COVID-provisions increase

QBE expanded its provision for COVID-19 losses by $US185 million in January after suffering another defeat in the UK courts over whether insurers are liable to pay out business interruption claims to policyholders impacted by COVID-19 lockdowns.

QBE is headquartered in Sydney but has global operations that span the UK, America, Europe, Asia and Bermuda.

The insurer is bracing for at least $US785 million in total business interruption claims, but said the exposure in Australia remains uncertain, pending further legal action.

The Australian insurance industry lost a pivotal case in the NSW Supreme Court of Appeals last November, with five judges unanimously siding with policyholders in determining insurers were liable to pay business interruption claims to cover losses related to COVID-19. The insurance industry has appealed this decision to the High Court but Mr Pryce said legal action could continue for years to come.
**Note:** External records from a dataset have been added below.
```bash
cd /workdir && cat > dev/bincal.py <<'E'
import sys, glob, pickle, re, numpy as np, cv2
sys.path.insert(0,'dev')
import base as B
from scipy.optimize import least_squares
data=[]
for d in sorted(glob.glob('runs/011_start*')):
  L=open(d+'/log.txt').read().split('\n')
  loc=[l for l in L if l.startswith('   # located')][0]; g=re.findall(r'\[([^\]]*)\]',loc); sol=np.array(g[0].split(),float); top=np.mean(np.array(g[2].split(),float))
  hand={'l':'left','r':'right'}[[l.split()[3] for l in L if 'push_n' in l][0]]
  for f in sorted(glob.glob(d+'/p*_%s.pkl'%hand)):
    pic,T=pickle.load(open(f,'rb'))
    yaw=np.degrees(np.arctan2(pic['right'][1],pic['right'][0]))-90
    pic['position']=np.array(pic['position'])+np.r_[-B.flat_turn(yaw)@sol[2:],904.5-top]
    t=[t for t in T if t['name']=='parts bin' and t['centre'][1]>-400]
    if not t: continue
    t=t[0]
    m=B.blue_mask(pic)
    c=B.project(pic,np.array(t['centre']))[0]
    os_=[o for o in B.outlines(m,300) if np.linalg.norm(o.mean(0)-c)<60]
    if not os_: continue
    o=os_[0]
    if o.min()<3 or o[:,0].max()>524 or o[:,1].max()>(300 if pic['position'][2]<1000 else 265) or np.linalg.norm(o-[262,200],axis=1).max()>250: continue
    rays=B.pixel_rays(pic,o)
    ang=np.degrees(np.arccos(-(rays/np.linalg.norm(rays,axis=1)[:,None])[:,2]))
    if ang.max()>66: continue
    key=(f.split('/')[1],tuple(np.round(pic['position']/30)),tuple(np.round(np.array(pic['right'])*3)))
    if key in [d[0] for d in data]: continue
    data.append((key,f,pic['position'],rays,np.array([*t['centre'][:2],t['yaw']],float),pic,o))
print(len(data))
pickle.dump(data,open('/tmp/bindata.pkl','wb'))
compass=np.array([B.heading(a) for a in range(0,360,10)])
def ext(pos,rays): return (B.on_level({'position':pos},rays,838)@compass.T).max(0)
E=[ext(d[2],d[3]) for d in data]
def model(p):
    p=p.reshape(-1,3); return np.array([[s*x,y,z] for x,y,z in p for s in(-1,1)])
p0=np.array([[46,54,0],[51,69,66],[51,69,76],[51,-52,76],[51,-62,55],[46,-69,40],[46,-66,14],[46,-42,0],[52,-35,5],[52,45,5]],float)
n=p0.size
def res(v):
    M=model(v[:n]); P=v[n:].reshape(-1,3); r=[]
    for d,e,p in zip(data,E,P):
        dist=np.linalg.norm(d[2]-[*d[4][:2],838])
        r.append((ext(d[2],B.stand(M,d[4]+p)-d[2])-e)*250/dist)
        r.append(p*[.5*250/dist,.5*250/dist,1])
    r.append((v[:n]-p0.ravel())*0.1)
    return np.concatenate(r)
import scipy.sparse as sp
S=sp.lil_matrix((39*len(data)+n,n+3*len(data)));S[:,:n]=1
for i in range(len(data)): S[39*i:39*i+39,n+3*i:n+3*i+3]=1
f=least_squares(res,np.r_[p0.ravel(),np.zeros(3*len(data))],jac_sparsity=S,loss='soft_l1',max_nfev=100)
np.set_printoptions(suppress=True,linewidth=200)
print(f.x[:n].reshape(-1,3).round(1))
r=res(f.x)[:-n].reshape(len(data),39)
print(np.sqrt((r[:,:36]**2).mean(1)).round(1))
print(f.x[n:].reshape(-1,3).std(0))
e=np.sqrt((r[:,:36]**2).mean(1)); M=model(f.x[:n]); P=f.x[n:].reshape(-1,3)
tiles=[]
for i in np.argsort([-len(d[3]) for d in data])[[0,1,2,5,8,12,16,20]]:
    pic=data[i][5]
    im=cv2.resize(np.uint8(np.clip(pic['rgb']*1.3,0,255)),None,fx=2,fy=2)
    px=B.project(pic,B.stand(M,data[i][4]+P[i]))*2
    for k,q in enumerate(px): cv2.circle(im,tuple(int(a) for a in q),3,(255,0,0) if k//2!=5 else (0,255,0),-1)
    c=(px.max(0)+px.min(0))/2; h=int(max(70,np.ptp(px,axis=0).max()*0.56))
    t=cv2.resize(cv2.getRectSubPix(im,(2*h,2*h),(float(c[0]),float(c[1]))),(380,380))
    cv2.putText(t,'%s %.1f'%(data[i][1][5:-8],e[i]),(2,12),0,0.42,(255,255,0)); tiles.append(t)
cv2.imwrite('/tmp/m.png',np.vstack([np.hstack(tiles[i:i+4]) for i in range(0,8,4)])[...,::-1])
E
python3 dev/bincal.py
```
“Regardless of the outcome of the application and any ensuing appeal, there will be further test cases to resolve legal issues around interpretation of common business interruption policy wordings and those cases will take some time to be heard and even longer for the rulings to be handed down,” he said. “The time frame could easily extend towards the end of 2021 and beyond.”

QBE’s net investment return in 2020 was 0.9 per cent, compared to 3.9 per cent from the prior year, with closing funds under management sitting at $US27.7 billion. Mr Pryce said the low investment return was caused by “obvious reasons” but the group benefited from an up-tick in markets in the second half of the financial year.

QBE’s board elected not to pay a final dividend in light of the substantial losses, but said an interim dividend would be paid if “economic conditions did not deteriorate materially”.

In some positive news for the business, QBE clawed back margins by hiking premiums across all regions for an average rate increase of 9.8 per cent.

QBE shareholder and Atlas Funds Management chief investment officer Hugh Dive welcomed the premium rises, saying they would not impact volumes because insurance was a non-discretionary item for many commercial businesses.

“If you own an office tower, you have no choice. You have to get building insurance,” he said.

QBE’s shares closed the session 3.1 per cent higher at $8.99 per share and Citi analyst Nigel Pittaway said the group’s expense targets and pricing momentum “should be enough to support the stock”.